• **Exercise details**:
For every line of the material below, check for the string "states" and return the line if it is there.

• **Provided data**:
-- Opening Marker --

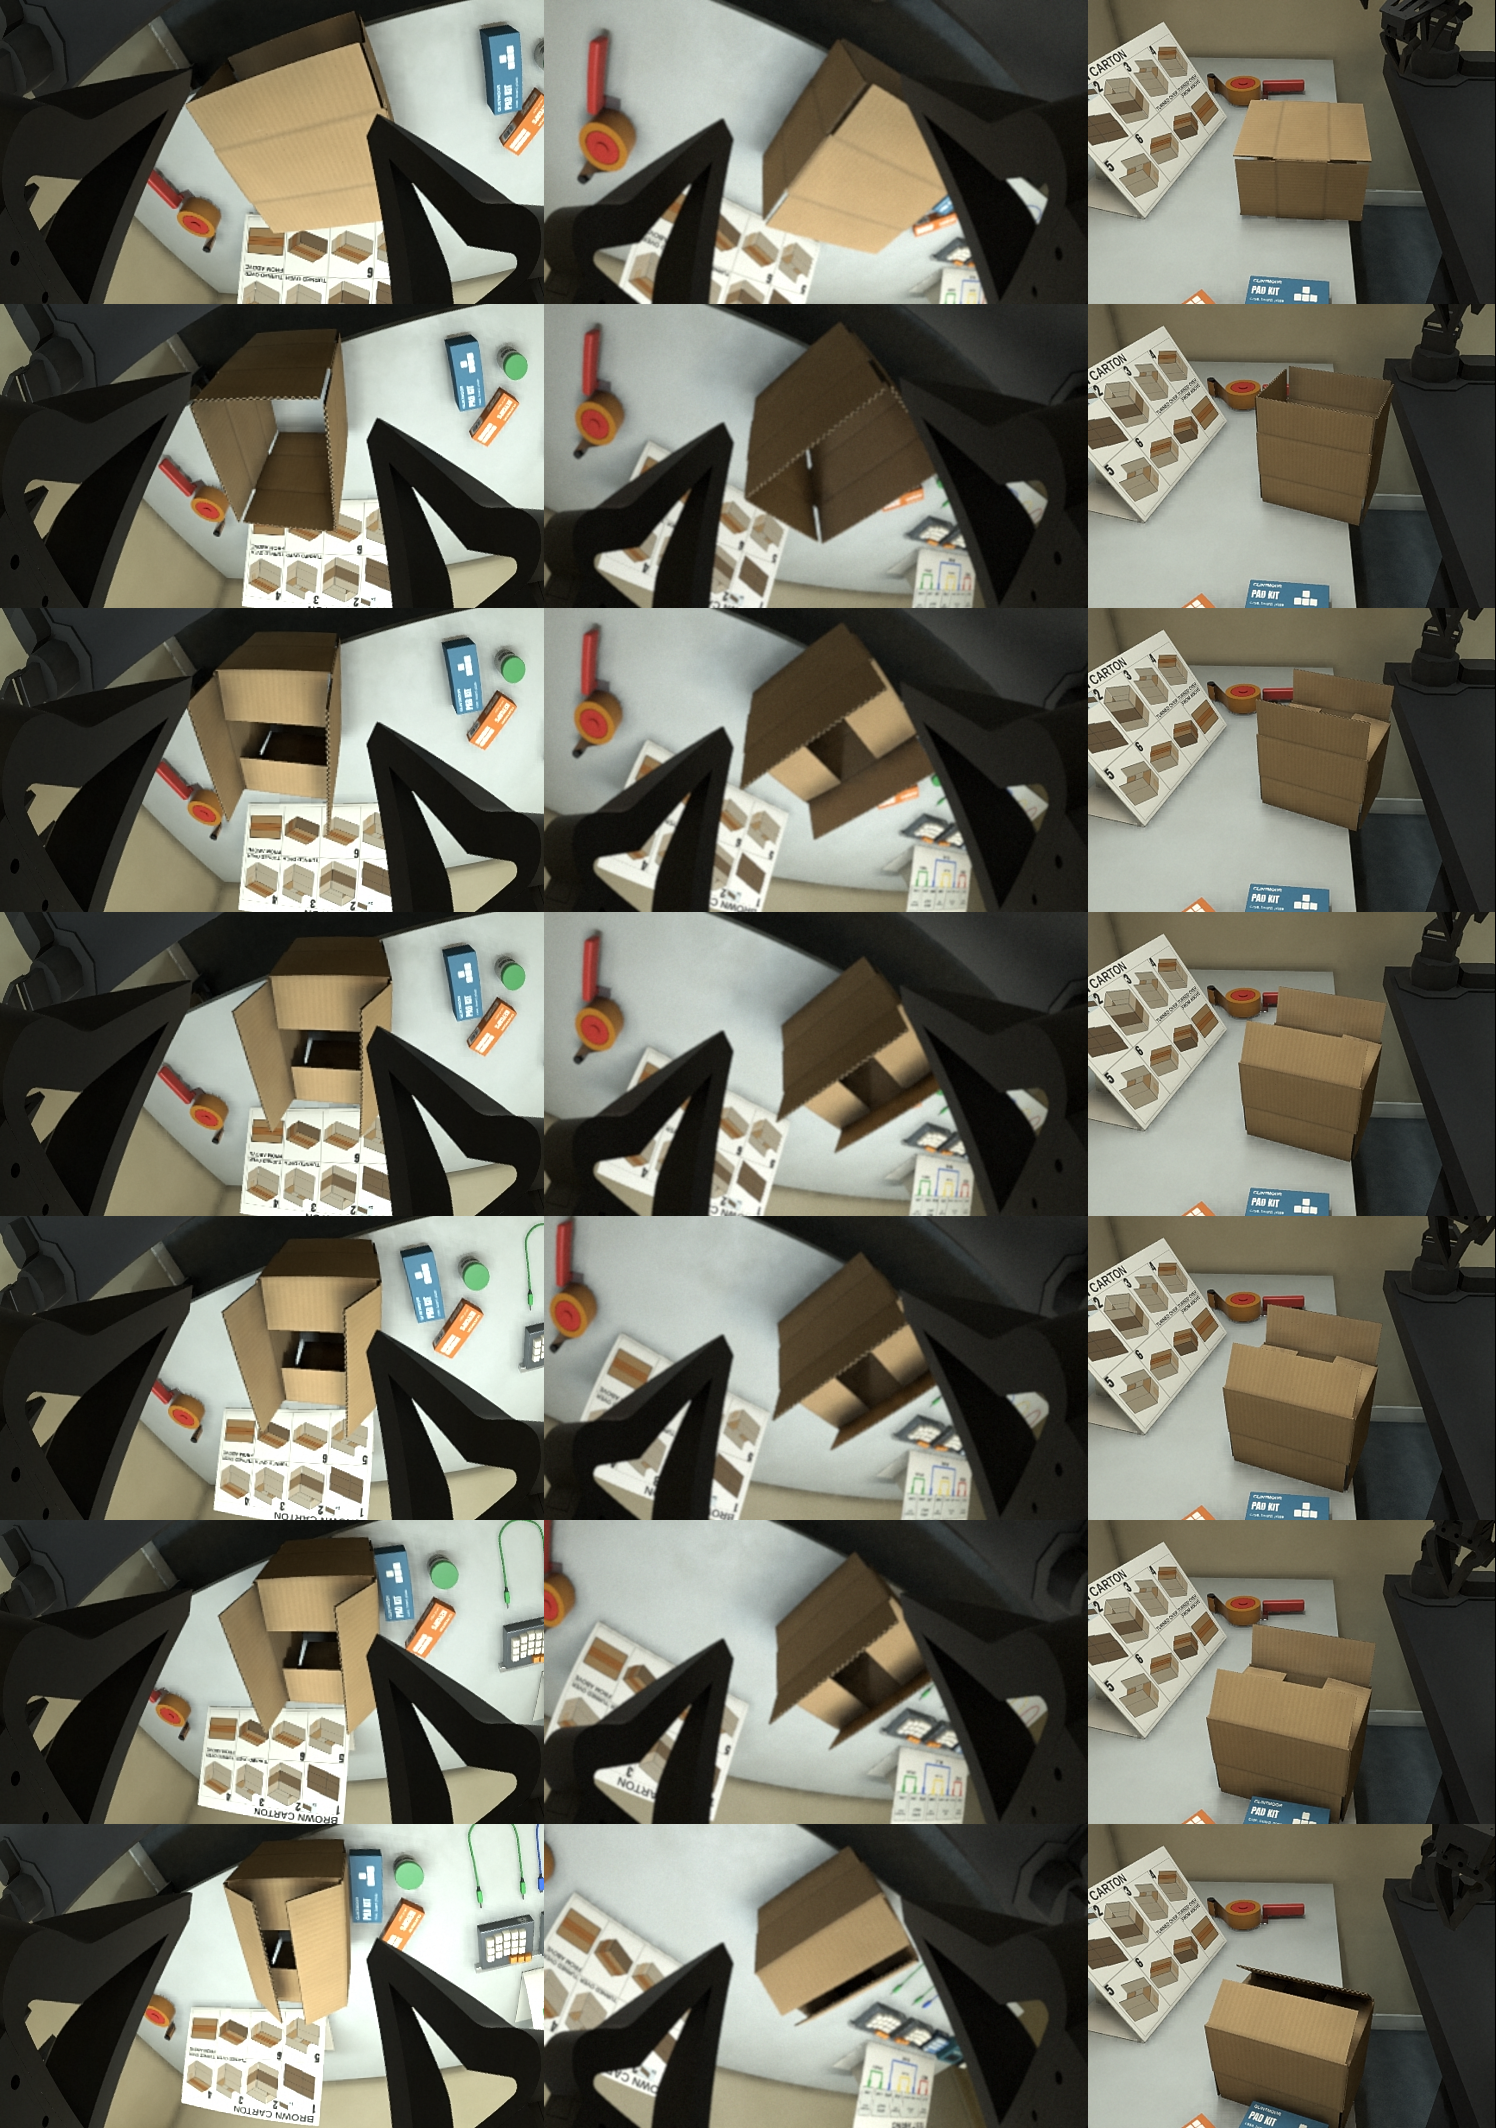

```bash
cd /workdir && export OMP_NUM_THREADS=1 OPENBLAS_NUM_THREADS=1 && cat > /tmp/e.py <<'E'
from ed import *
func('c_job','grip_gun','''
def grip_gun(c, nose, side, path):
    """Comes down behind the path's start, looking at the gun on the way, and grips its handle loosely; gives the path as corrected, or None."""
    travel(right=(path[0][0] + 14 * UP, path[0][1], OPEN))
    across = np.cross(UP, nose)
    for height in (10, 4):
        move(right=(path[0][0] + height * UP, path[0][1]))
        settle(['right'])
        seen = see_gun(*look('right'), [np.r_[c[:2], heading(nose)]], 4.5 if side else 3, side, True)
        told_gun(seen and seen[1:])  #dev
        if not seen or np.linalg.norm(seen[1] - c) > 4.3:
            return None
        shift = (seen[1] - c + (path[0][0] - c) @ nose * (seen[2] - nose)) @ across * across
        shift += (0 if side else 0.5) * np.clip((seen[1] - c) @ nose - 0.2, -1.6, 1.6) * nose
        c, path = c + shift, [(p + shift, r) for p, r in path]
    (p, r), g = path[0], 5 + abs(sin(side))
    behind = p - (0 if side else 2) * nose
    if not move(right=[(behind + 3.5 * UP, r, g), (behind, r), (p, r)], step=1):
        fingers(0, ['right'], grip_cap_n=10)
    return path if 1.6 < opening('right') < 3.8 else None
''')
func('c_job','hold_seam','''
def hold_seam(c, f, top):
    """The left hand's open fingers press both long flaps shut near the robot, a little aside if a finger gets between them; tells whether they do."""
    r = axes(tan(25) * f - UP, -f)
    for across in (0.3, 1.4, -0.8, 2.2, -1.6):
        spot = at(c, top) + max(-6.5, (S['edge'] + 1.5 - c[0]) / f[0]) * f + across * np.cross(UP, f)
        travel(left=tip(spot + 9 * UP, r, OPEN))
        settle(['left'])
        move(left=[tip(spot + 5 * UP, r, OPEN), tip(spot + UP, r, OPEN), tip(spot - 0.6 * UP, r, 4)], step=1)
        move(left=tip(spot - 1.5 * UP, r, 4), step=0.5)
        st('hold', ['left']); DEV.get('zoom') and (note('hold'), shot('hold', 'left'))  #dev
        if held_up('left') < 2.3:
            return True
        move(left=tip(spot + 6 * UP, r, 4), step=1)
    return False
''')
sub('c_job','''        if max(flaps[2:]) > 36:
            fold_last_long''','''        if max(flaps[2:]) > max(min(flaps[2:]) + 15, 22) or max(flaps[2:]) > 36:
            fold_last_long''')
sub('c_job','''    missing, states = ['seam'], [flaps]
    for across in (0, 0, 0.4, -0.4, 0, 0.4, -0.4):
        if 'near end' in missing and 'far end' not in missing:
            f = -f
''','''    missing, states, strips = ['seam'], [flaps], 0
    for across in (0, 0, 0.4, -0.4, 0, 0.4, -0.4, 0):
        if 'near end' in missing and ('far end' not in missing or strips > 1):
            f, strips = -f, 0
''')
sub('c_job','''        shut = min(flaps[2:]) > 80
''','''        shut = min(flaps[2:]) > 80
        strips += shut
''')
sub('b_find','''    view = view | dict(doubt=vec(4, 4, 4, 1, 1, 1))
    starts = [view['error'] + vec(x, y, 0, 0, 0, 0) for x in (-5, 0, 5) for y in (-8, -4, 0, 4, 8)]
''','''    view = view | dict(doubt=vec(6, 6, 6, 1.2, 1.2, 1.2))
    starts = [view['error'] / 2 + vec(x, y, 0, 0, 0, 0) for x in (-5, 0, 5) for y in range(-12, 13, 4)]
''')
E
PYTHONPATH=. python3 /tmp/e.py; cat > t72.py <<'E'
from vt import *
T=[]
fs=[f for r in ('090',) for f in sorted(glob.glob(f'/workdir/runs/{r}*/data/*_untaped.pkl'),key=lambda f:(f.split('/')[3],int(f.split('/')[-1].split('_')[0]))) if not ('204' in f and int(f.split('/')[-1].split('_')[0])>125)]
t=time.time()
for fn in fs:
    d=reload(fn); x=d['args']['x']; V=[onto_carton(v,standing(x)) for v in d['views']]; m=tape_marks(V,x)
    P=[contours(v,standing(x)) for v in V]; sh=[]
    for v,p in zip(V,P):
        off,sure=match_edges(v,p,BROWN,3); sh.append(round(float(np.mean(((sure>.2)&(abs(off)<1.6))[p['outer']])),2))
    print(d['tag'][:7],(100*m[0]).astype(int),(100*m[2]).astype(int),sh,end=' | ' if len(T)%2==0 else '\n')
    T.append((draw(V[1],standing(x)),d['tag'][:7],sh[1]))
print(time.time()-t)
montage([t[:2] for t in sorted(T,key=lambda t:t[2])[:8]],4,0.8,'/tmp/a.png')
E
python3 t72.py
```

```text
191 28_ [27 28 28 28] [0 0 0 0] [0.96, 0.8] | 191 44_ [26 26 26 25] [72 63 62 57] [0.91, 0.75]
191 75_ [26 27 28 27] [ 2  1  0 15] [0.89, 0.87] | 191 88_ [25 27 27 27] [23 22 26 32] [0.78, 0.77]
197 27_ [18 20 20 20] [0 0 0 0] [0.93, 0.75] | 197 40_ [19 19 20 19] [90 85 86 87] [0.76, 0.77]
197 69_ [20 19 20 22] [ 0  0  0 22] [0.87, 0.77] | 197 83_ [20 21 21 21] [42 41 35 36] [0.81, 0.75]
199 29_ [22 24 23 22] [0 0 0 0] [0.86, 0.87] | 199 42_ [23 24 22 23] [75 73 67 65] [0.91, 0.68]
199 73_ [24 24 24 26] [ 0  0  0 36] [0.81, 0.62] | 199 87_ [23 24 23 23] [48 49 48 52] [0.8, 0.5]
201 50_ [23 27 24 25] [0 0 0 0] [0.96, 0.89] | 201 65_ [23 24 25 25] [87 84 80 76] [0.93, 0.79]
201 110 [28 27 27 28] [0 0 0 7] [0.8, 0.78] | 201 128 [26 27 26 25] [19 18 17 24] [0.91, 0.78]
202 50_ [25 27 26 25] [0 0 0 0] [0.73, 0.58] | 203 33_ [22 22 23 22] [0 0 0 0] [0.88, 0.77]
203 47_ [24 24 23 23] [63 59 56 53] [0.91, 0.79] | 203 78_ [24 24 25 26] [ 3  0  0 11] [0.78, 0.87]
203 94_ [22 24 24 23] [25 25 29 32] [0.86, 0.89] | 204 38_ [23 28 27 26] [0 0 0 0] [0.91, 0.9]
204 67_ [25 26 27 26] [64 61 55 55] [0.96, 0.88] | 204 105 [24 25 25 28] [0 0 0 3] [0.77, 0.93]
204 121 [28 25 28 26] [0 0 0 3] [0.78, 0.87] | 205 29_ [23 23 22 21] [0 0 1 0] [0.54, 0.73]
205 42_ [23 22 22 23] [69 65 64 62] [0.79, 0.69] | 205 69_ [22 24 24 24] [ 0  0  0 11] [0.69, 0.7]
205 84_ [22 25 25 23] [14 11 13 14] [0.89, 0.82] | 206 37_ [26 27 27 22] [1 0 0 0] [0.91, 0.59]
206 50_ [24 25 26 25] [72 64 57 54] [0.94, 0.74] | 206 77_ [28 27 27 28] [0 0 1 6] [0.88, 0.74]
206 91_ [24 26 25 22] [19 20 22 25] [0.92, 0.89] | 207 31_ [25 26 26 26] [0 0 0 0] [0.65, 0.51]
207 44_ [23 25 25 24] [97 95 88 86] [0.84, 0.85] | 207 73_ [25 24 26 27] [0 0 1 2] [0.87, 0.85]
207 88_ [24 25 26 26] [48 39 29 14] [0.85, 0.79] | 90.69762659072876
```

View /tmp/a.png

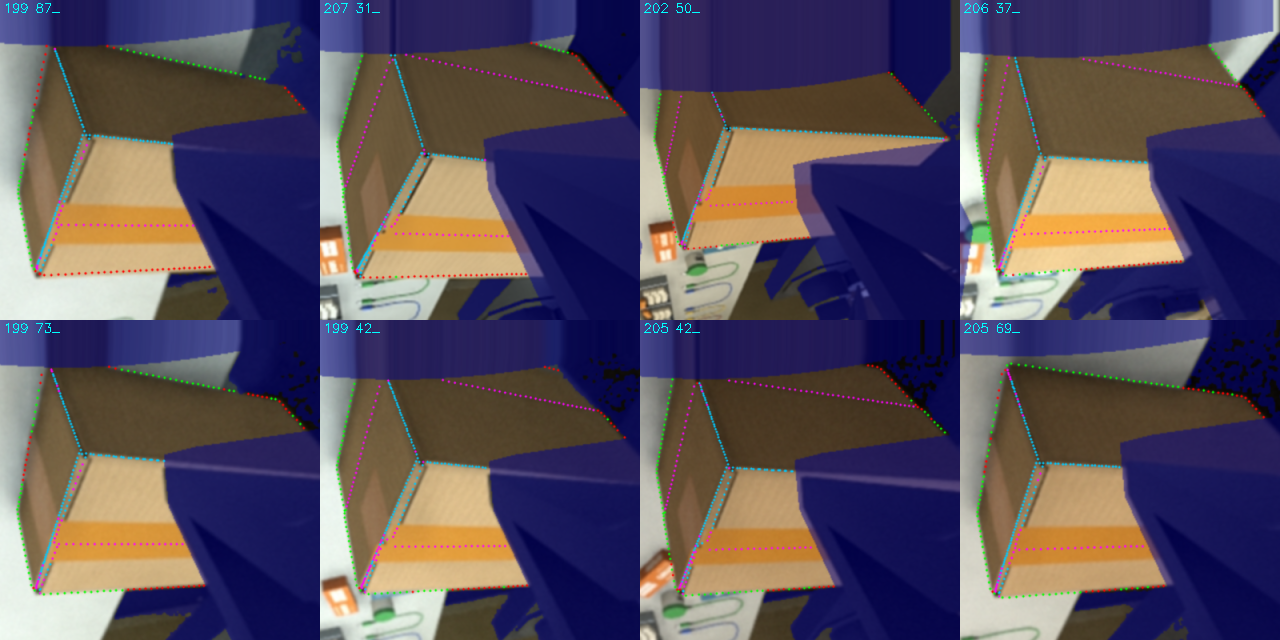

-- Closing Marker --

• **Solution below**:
sub('c_job','''    missing, states = ['seam'], [flaps]
''','''    missing, states, strips = ['seam'], [flaps], 0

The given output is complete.